First, convert the temperature from Celsius to Kelvin: \(T = 35 + 273.15 = 308.15\,\mathrm{K}\) Next, convert the pressure from atm to kPa: \(P = 0.998\,\mathrm{atm} \times \frac{101.325\,\mathrm{kPa}}{1\,\mathrm{atm}} \approx 101.127\,\mathrm{kPa}\) Now, convert the volume from mL to L: \(V = \frac{629\,\mathrm{mL}}{1000\,\mathrm{mL/L}} = 0.629\,\mathrm{L}\) Rearrange the Ideal Gas Law equation to find the moles: \(n = \frac{PV}{RT}\) Substitute the given values and the ideal gas constant, R = 8.314 (L·kPa)/(K·mol): \(n = \frac{(101.127\,\mathrm{kPa})(0.629\,\mathrm{L})}{(8.314\,\frac{\mathrm{L·kPa}}{\mathrm{K·mol}})(308.15\,\mathrm{K})}\) Now, calculate the number of moles: \( n \approx 0.00255\,\mathrm{mol} \)

Key concepts

Pressure Calculation

In the world of ideal gases, understanding how to calculate pressure is essential. Pressure, in terms of gases, refers to the force exerted by gas molecules colliding with the walls of their container. It's a crucial variable in the Ideal Gas Law, which is expressed as:\[ PV = nRT \]where \(P\) stands for pressure, \(V\) is volume, \(n\) represents moles of gas, \(R\) is the ideal gas constant, and \(T\) is the absolute temperature in Kelvin.
To find pressure, the equation is rearranged as:\[ P = \frac{nRT}{V} \]Here's what you need to remember:

• Ensure the volume \(V\) is in liters (L), not milliliters (mL). Always convert if necessary by dividing by 1000.
• The temperature \(T\) must be in Kelvin, so convert from Celsius by adding 273.15.
• Use the ideal gas constant \(R = 0.08206\) (L·atm)/(K·mol) when dealing with atmospheres (atm) and liters (L).

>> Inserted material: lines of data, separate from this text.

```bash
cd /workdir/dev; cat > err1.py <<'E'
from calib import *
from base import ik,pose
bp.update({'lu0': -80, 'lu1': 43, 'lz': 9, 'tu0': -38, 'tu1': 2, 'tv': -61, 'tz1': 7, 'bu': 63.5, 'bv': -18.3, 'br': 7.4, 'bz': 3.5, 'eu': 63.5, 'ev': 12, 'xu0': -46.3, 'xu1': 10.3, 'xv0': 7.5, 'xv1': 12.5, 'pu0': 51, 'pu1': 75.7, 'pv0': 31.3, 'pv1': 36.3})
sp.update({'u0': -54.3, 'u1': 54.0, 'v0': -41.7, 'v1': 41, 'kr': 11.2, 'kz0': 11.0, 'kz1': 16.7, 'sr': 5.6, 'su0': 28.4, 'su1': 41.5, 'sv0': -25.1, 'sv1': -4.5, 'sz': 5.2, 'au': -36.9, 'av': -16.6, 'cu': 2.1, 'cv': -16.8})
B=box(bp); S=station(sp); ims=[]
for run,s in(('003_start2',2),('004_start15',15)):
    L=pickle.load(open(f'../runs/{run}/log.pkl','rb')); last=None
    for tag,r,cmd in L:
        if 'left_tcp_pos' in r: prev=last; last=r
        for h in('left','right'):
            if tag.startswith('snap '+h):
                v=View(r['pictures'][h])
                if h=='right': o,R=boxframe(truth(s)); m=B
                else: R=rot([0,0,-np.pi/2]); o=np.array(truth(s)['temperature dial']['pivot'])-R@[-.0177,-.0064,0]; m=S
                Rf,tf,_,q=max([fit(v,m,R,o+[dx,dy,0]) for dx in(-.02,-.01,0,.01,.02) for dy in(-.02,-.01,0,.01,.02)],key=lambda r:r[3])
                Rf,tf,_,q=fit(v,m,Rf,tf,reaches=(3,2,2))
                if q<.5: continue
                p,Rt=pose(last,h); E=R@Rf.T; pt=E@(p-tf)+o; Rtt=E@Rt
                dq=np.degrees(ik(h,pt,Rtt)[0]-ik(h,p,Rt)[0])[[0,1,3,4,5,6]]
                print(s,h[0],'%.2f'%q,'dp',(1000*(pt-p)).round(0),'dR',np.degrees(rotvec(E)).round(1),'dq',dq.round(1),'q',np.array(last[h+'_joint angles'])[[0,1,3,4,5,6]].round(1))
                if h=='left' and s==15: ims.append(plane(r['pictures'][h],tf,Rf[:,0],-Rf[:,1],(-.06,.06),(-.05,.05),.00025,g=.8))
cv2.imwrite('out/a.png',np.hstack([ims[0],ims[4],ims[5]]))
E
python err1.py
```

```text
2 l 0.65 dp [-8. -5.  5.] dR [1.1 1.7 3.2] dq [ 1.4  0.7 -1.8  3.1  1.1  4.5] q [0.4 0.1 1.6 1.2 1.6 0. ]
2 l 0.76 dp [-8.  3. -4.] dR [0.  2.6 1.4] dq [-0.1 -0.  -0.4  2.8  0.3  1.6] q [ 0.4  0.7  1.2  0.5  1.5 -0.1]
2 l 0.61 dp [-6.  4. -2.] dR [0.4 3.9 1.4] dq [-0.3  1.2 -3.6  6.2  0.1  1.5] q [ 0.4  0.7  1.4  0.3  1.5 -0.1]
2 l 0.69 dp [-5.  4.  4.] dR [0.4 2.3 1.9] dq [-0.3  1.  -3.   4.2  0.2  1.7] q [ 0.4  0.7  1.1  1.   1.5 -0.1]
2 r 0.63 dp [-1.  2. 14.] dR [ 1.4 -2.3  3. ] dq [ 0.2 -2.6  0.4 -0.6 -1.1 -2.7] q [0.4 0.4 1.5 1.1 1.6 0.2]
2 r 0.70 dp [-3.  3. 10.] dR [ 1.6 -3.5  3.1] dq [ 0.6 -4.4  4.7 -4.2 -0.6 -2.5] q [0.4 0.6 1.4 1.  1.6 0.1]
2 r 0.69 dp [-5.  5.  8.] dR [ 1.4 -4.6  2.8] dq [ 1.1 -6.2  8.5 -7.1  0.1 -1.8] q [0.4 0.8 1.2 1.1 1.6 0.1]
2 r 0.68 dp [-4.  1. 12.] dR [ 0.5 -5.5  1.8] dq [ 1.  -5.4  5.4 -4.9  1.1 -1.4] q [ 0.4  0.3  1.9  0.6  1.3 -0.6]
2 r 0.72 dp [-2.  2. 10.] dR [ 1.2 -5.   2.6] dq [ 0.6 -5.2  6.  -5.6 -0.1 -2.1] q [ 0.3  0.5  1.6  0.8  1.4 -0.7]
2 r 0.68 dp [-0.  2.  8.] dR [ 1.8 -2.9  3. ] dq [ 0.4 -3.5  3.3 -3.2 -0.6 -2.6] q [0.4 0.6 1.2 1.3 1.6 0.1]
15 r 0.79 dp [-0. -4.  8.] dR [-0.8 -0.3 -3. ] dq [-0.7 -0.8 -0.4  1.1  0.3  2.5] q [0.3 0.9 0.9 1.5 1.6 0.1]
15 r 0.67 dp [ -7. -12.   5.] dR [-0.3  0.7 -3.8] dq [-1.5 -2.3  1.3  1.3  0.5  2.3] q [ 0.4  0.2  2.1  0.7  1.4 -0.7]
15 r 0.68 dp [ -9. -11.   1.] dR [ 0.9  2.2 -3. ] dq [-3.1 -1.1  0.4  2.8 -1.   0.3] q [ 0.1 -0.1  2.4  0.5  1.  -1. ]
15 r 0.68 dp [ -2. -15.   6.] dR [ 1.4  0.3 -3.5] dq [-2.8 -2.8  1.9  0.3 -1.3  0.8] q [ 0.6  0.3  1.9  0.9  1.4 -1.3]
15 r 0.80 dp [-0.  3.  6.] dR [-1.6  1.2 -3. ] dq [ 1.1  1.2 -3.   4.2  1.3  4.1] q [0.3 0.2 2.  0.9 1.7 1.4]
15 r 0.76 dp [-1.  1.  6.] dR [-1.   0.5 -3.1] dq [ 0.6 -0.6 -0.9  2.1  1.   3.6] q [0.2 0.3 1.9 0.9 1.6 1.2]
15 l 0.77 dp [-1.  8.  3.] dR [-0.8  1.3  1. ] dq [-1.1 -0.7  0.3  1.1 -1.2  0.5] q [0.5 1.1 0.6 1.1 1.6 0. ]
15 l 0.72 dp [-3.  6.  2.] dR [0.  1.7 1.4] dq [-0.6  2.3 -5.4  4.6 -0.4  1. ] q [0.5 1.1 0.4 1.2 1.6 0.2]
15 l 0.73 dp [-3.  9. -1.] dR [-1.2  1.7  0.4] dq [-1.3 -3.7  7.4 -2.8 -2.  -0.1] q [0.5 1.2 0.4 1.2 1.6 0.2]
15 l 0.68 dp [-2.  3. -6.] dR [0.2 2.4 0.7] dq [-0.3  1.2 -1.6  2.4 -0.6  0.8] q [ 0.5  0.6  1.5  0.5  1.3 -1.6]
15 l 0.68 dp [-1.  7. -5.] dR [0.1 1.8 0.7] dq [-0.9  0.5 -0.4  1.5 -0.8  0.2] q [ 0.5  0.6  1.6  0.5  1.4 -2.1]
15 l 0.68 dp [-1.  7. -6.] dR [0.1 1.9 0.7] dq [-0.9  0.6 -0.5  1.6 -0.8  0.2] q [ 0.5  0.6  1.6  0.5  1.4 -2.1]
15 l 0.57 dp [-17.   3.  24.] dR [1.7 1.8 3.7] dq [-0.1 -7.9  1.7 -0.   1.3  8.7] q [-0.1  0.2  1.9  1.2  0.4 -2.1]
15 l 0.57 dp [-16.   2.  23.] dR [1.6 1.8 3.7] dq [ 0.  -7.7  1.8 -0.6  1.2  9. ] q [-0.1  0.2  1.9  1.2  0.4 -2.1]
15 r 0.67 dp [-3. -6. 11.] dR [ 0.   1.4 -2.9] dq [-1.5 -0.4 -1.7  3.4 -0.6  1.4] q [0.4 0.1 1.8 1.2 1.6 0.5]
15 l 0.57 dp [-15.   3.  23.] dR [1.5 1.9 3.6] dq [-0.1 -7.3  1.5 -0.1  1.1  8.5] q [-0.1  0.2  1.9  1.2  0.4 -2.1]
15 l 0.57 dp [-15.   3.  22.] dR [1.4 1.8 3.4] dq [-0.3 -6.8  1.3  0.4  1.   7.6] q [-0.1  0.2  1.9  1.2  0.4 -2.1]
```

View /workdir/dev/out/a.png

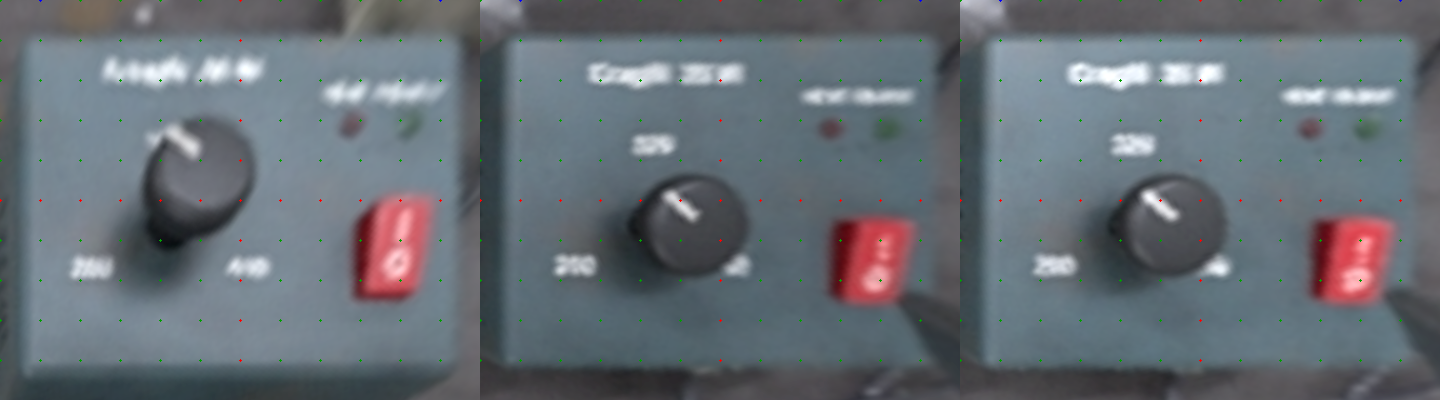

Understanding these conversions and calculations will make it easier to determine pressure in various gas-related problems.

Volume Calculation

Volume is a measure of the space occupied by a gas. In the Ideal Gas Law, volume is pivotal and must be carefully calculated when other variables are known. To calculate the volume of an ideal gas, the Ideal Gas Law is rearranged as follows:\[ V = \frac{nRT}{P} \]Here's how to approach volume calculation:

• Convert temperature from Celsius to Kelvin using the formula \(T = T_{\text{Celsius}} + 273.15\).
• If given pressure in atmospheres (atm), use \(R = 0.08206\) (L·atm)/(K·mol) and ensure the pressure, \(P\), is in atm.
• Moles \(n\) must be in moles (mol), and the calculated volume \(V\) will be in liters.

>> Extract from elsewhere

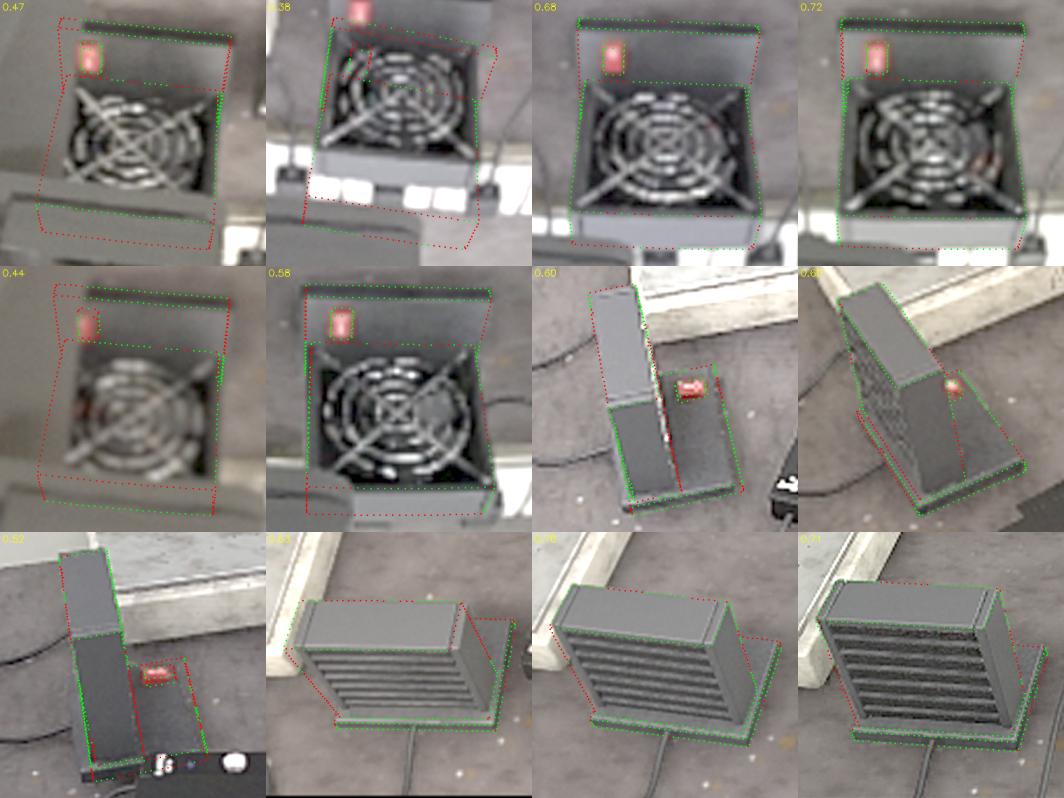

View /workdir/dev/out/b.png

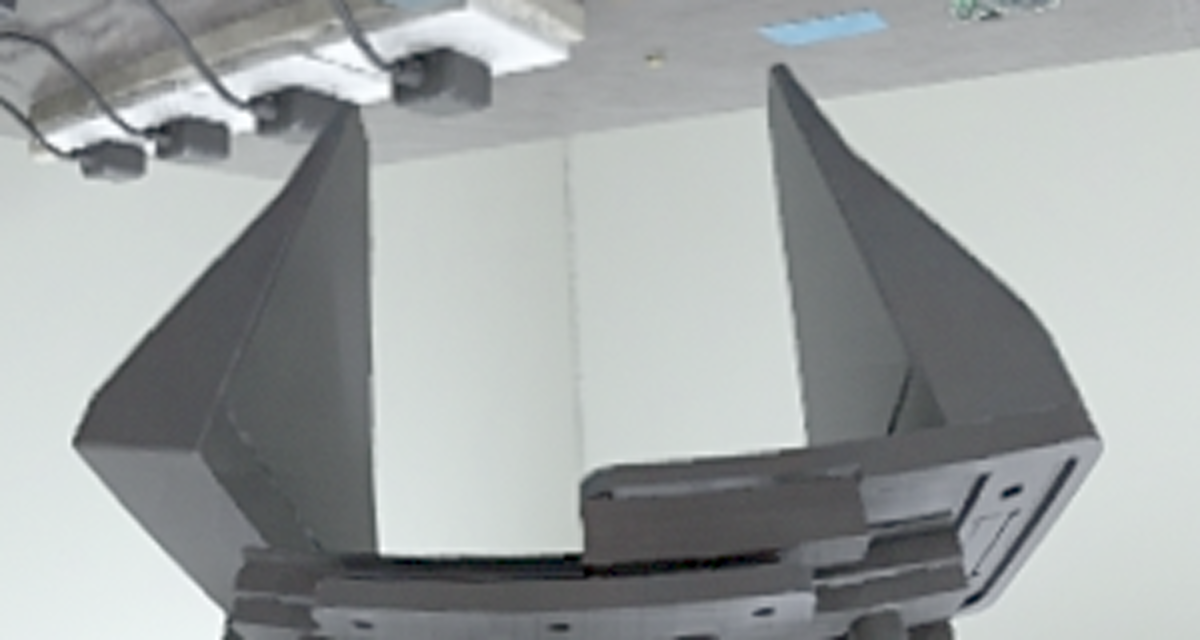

These steps help ensure accuracy in determining the volume, especially in conditions where the gaseous behavior can be approximated as ideal.

Mole Calculation

Calculating the number of moles of a gas is another critical aspect of applying the Ideal Gas Law. Moles tell us how much of a substance is present in a system. When we use the Ideal Gas Law to solve for moles, it looks like this:\[ n = \frac{PV}{RT} \]Key points for mole calculation include:

• Pressure \(P\) should be in kilopascal (kPa) if using \(R = 8.314\) (L·kPa)/(K·mol). Convert atmospheres (atm) to kPa by multiplying by 101.325 if needed.
• Volume \(V\) should be in liters (L). Convert mL to L by dividing by 1000.
• Temperature \(T\) must always be in Kelvin. Convert from Celsius by adding 273.15.

Understanding and accurately performing these conversions and calculations ensures precise results when determining the number of moles in a gas sample.